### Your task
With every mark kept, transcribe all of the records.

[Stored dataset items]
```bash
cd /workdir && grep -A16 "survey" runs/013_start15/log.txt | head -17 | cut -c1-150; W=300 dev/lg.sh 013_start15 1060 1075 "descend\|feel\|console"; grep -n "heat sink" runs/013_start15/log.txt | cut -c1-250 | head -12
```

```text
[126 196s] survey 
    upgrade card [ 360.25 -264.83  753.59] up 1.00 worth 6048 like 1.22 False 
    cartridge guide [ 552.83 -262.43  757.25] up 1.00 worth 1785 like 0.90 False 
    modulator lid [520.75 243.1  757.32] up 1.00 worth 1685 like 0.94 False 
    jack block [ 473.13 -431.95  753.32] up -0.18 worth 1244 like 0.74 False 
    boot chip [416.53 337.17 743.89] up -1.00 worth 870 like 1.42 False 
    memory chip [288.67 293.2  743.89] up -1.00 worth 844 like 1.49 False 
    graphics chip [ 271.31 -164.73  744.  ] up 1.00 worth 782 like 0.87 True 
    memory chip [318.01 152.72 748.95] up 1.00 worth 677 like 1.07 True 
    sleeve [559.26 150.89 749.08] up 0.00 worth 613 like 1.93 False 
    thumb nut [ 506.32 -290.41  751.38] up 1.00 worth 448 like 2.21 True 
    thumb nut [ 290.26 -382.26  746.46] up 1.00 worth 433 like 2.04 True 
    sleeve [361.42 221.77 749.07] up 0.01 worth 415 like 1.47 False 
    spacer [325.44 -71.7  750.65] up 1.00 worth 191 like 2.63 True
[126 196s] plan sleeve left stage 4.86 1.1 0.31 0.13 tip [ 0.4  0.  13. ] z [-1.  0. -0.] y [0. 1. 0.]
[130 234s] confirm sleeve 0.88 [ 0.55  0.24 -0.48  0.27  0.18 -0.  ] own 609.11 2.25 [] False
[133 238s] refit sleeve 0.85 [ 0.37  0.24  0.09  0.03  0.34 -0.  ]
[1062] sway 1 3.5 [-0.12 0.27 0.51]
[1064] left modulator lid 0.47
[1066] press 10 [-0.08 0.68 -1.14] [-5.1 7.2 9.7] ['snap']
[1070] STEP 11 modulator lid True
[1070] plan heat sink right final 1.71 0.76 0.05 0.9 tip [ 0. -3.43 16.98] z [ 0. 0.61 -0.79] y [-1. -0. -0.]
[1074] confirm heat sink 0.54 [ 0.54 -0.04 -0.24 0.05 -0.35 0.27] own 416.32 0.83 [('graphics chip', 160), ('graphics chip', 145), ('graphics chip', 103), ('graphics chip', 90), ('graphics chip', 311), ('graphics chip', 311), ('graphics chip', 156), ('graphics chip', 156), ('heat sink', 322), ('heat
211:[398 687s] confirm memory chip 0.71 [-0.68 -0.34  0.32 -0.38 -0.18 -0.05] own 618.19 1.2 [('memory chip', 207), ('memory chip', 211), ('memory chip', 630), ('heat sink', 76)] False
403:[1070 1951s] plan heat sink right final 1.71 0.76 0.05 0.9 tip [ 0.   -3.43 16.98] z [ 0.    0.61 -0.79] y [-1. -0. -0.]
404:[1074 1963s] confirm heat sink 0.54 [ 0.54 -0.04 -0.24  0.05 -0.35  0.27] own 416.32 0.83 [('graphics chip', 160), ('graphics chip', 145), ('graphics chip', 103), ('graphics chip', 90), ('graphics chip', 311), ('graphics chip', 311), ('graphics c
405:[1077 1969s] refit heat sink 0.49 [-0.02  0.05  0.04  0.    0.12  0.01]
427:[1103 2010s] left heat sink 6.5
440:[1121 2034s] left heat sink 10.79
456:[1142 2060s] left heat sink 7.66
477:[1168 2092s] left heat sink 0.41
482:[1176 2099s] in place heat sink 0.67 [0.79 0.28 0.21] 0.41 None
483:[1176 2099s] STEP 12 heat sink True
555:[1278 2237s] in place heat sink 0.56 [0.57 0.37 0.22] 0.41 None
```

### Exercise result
```bash
cd /workdir && grep -A16 "survey" runs/013_start15/log.txt | head -17 | cut -c1-150; W=300 dev/lg.sh 013_start15 1060 1075 "descend\|feel\|console"; grep -n "heat sink" runs/013_start15/log.txt | cut -c1-250 | head -12
```

```text
[126 196s] survey 
    upgrade card [ 360.25 -264.83  753.59] up 1.00 worth 6048 like 1.22 False 
    cartridge guide [ 552.83 -262.43  757.25] up 1.00 worth 1785 like 0.90 False 
    modulator lid [520.75 243.1  757.32] up 1.00 worth 1685 like 0.94 False 
    jack block [ 473.13 -431.95  753.32] up -0.18 worth 1244 like 0.74 False 
    boot chip [416.53 337.17 743.89] up -1.00 worth 870 like 1.42 False 
    memory chip [288.67 293.2  743.89] up -1.00 worth 844 like 1.49 False 
    graphics chip [ 271.31 -164.73  744.  ] up 1.00 worth 782 like 0.87 True 
    memory chip [318.01 152.72 748.95] up 1.00 worth 677 like 1.07 True 
    sleeve [559.26 150.89 749.08] up 0.00 worth 613 like 1.93 False 
    thumb nut [ 506.32 -290.41  751.38] up 1.00 worth 448 like 2.21 True 
    thumb nut [ 290.26 -382.26  746.46] up 1.00 worth 433 like 2.04 True 
    sleeve [361.42 221.77 749.07] up 0.01 worth 415 like 1.47 False 
    spacer [325.44 -71.7  750.65] up 1.00 worth 191 like 2.63 True
[126 196s] plan sleeve left stage 4.86 1.1 0.31 0.13 tip [ 0.4  0.  13. ] z [-1.  0. -0.] y [0. 1. 0.]
[130 234s] confirm sleeve 0.88 [ 0.55  0.24 -0.48  0.27  0.18 -0.  ] own 609.11 2.25 [] False
[133 238s] refit sleeve 0.85 [ 0.37  0.24  0.09  0.03  0.34 -0.  ]
[1062] sway 1 3.5 [-0.12 0.27 0.51]
[1064] left modulator lid 0.47
[1066] press 10 [-0.08 0.68 -1.14] [-5.1 7.2 9.7] ['snap']
[1070] STEP 11 modulator lid True
[1070] plan heat sink right final 1.71 0.76 0.05 0.9 tip [ 0. -3.43 16.98] z [ 0. 0.61 -0.79] y [-1. -0. -0.]
[1074] confirm heat sink 0.54 [ 0.54 -0.04 -0.24 0.05 -0.35 0.27] own 416.32 0.83 [('graphics chip', 160), ('graphics chip', 145), ('graphics chip', 103), ('graphics chip', 90), ('graphics chip', 311), ('graphics chip', 311), ('graphics chip', 156), ('graphics chip', 156), ('heat sink', 322), ('heat
211:[398 687s] confirm memory chip 0.71 [-0.68 -0.34  0.32 -0.38 -0.18 -0.05] own 618.19 1.2 [('memory chip', 207), ('memory chip', 211), ('memory chip', 630), ('heat sink', 76)] False
403:[1070 1951s] plan heat sink right final 1.71 0.76 0.05 0.9 tip [ 0.   -3.43 16.98] z [ 0.    0.61 -0.79] y [-1. -0. -0.]
404:[1074 1963s] confirm heat sink 0.54 [ 0.54 -0.04 -0.24  0.05 -0.35  0.27] own 416.32 0.83 [('graphics chip', 160), ('graphics chip', 145), ('graphics chip', 103), ('graphics chip', 90), ('graphics chip', 311), ('graphics chip', 311), ('graphics c
405:[1077 1969s] refit heat sink 0.49 [-0.02  0.05  0.04  0.    0.12  0.01]
427:[1103 2010s] left heat sink 6.5
440:[1121 2034s] left heat sink 10.79
456:[1142 2060s] left heat sink 7.66
477:[1168 2092s] left heat sink 0.41
482:[1176 2099s] in place heat sink 0.67 [0.79 0.28 0.21] 0.41 None
483:[1176 2099s] STEP 12 heat sink True
555:[1278 2237s] in place heat sink 0.56 [0.57 0.37 0.22] 0.41 None
```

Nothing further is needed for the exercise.